Üç panelden oluşan ve tüm gün sürecek konferansa aralarında gazeteci, akademisyen ve siyasetçilerin olduğu çok sayıda saygın isim konuşmacı olarak yer alıyor.
Konferansın, “Erdoğan’ın zaferinin ülke içindeki sonuçları” adını taşıyan ilk panelin Zaman Gazetesi Genel Yayın Yönetmeni Abdülhamit Bilici, Ankara Üniversitesi Siyasal Bilgiler Fakültesi Emekli Öğretim üyesi Prof. Dr. Baskın Oran ve Boğaziçi Üniversitesi Siyaset Bilimi ve Uluslararası İlişkiler Bölümü Öğretim üyesi Doç.

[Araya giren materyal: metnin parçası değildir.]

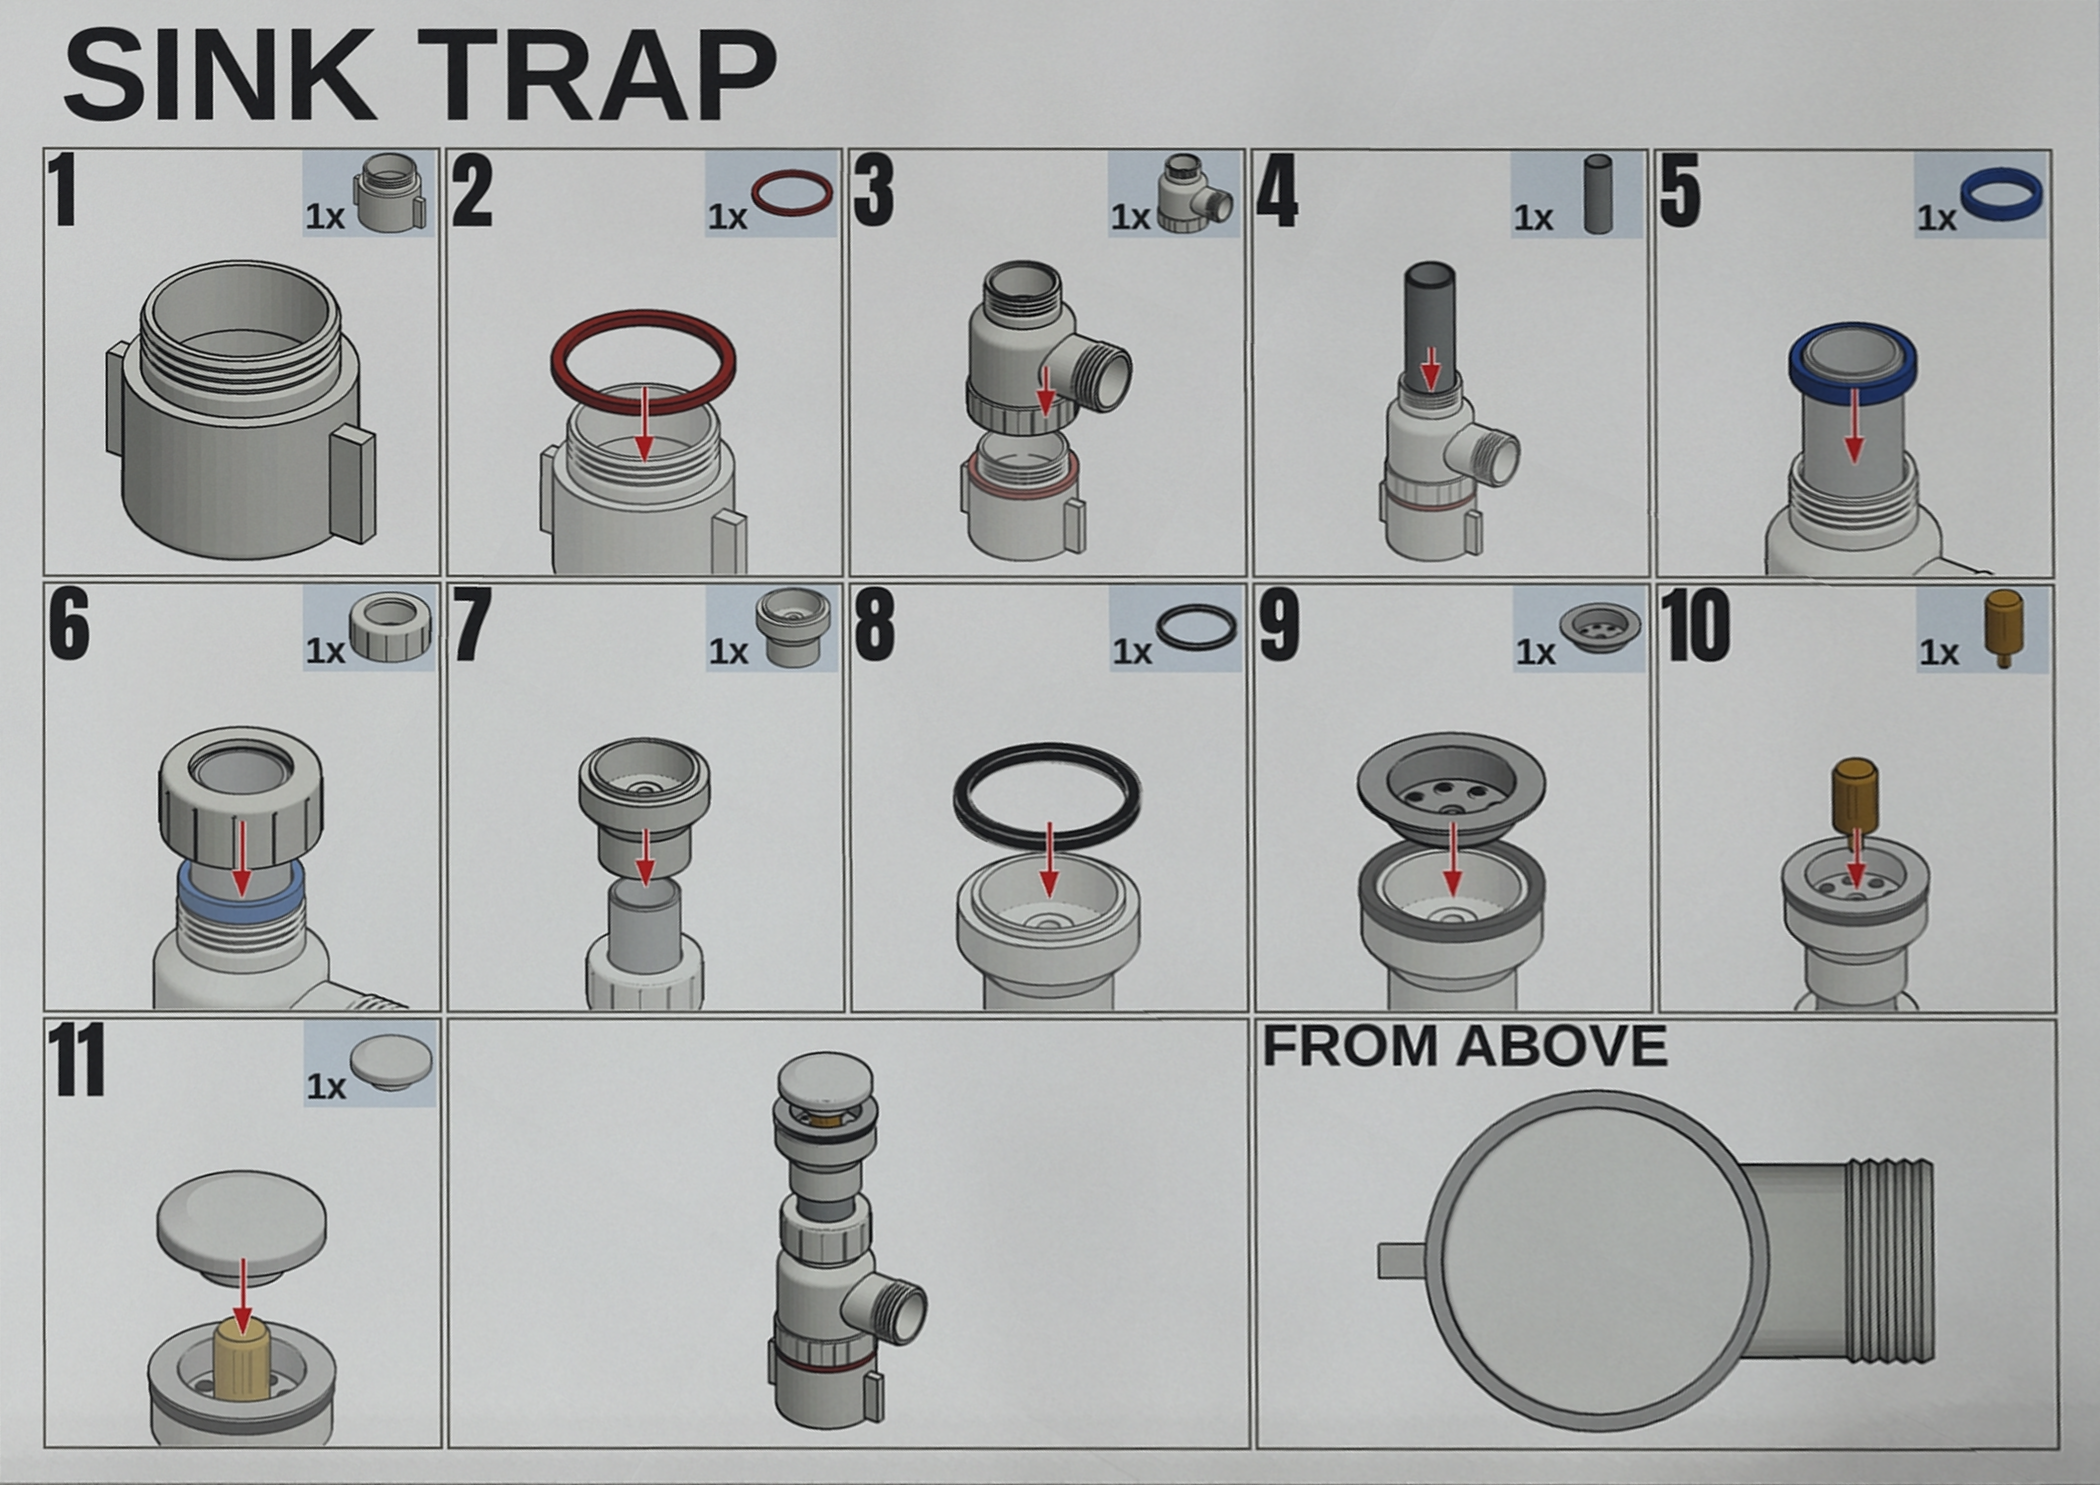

Dr. Koray Çalışkan konuşmacı olarak katıldı.
İlk sözü alan Abdulhamit Bilici, Türkiye’nin 2005 yılında Avrupa ile müzakerelere başlamasıyla Ortadoğu’nun parlayan yıldızı haline geldiğini, ilerleyen demokrasisiyle Müslüman ülkeler ve Batılı ülkeler ile çok iyi ilişkilere sahip olduğunu hatırlattı. Ancak sonraları ülkenin tüm bu kazanımları yitirdiğini kaydeden Bilici, “Bir Türk vatandaşı ve gazeteci olarak ben dahi aynı iktidar partisiyle bu noktaya geldiğimize inanmakta güçlük çekiyorum” dedi.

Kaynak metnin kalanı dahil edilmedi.